"You're wrong!" retorted Mallalieu, masterful and insistent as ever. "You have the power! D'ye think I've been a justice of the peace for twelve years without knowing what law is? You've the power to admit to bail in all charges of felony, at your discretion. So now then!"
The magistrates looked at their clerk, and the clerk smiled.
"Mr. Mallalieu's theory is correct," he said quietly. "But no magistrate is obliged to admit to bail in felonies and misdemeanours, and in practice bail is never allowed in cases where—as in this case—the charge is one of murder. Such procedure is unheard of."
"Make a precedent, then!" sneered Mallalieu. "Here!—you can have twenty thousand pounds security, if you like."
But this offer received no answer, and in five minutes more Mallalieu heard the case adjourned for a week and himself and Cotherstone committed to Norcaster Gaol in the meantime. Without a look at his fellow-prisoner he turned out of the dock and was escorted back to the private room in the Town Hall from which he had been brought.
"Hang 'em for a lot of fools!" he burst out to the superintendent, who had accompanied him. "Do they think I'm going to run away? Likely thing—on a trumped-up charge like this. Here!—how soon shall you be wanting to start for yon place?"
The superintendent, who had cherished considerable respect for Mallalieu in the past, and was much upset and very downcast about this sudden change in the Mayor's fortunes, looked at his prisoner and shook his head.
"There's a couple of cars ordered to be ready in half an hour, Mr. Mallalieu," he answered. "One for you, and one for Mr. Cotherstone."
"With armed escorts in both, I suppose!" sneered Mallalieu. "Well, look here—you've time to get me a cup of tea. Slip out and get one o' your men to nip across to the Arms for it—good, strong tea, and a slice or two of bread-and-butter. I can do with it."

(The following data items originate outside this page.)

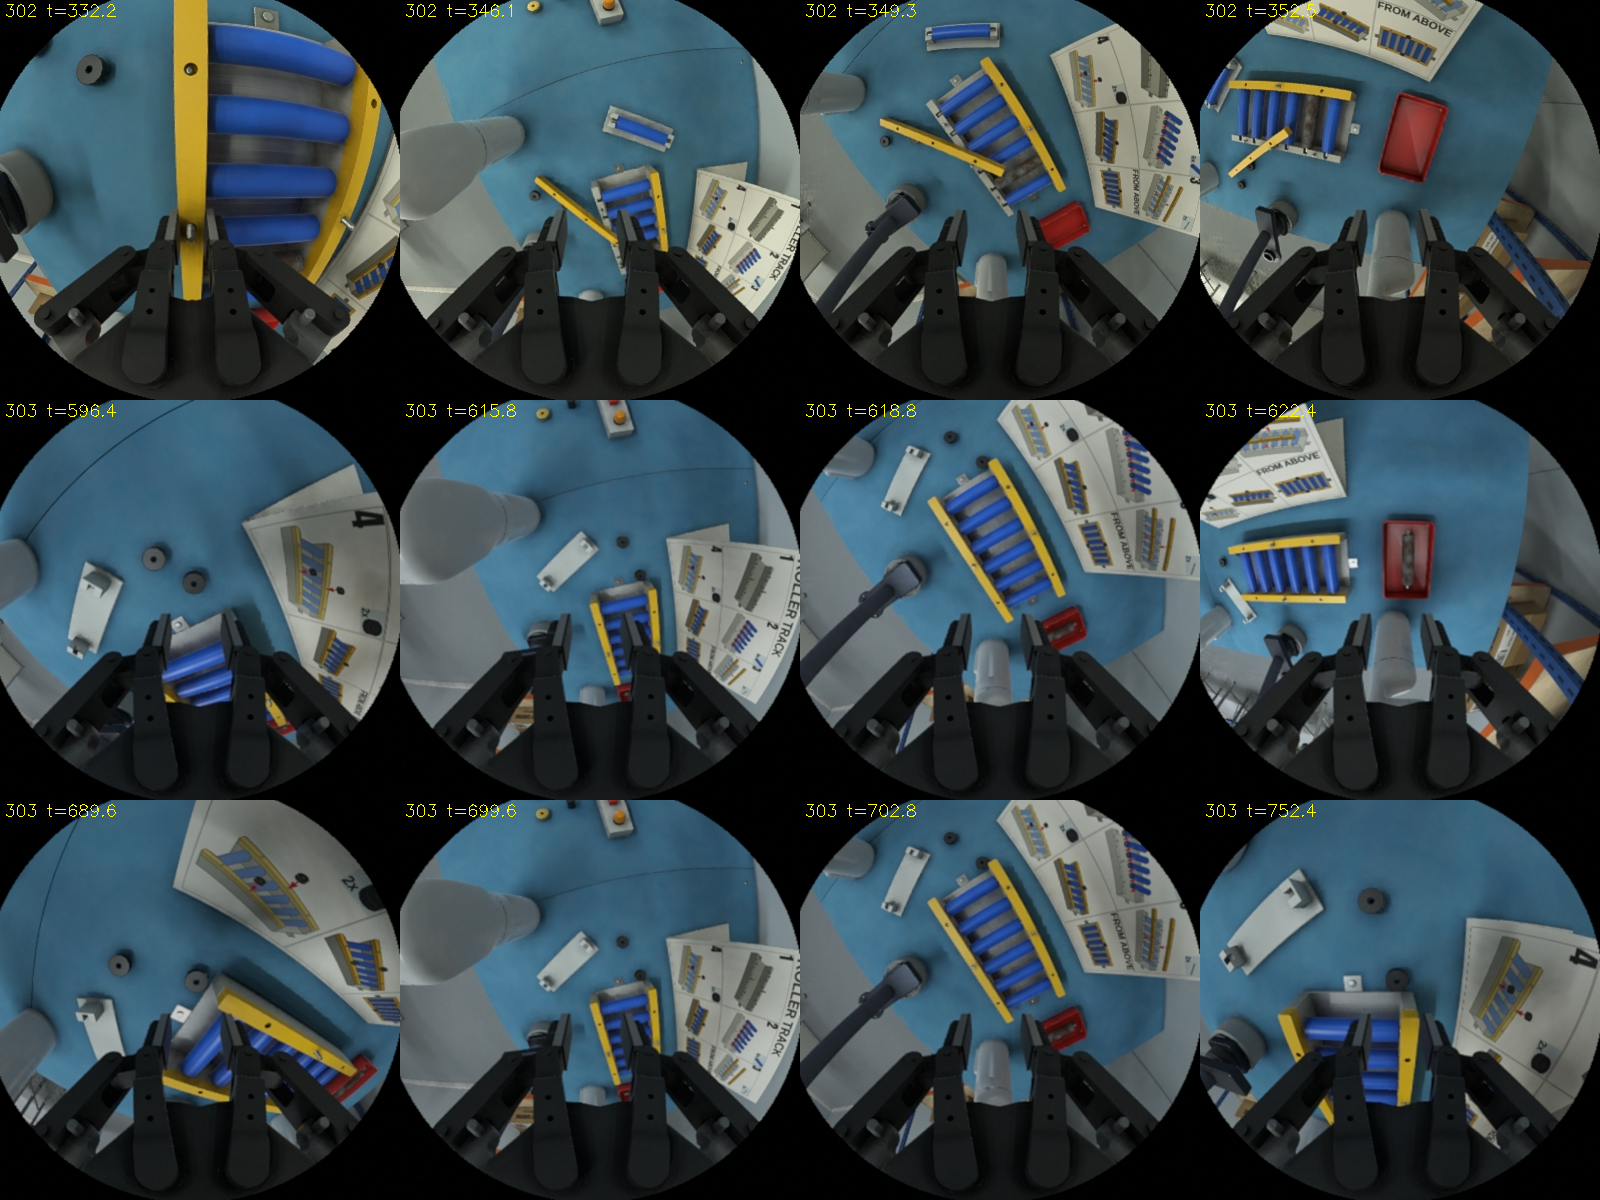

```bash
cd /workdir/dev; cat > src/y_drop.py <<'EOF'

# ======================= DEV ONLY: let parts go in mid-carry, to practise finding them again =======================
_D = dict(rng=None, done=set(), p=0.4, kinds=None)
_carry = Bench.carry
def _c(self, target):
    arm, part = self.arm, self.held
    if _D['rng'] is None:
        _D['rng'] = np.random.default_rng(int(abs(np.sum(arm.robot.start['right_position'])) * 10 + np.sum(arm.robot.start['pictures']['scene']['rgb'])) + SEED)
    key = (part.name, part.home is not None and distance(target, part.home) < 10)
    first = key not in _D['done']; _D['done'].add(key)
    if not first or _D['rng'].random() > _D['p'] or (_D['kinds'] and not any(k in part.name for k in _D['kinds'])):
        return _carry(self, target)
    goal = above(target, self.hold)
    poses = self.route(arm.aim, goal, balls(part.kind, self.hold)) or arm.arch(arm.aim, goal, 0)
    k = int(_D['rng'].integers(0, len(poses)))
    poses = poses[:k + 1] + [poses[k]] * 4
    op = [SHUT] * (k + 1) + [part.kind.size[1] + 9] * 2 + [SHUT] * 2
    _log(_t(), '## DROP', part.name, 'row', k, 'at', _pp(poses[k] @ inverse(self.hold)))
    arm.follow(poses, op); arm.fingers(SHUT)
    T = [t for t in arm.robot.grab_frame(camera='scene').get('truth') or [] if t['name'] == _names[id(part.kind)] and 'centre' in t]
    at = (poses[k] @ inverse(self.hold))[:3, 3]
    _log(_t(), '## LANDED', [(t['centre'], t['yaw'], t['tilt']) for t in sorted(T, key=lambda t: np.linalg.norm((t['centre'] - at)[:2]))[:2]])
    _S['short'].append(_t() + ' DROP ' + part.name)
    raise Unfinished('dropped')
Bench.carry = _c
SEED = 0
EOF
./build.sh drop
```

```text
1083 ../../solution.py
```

He flung half a crown on the table, and the superintendent, suspecting nothing, and willing to oblige a man who had always been friendly and genial towards himself, went out of the room, with no further precautions than the turning of the key in the lock when he had once got outside the door. It never entered his head that the prisoner would try to escape, never crossed his mind that Mallalieu had any chance of escaping. He went away along the corridor to find one of his men who could be dispatched to the Highmarket Arms.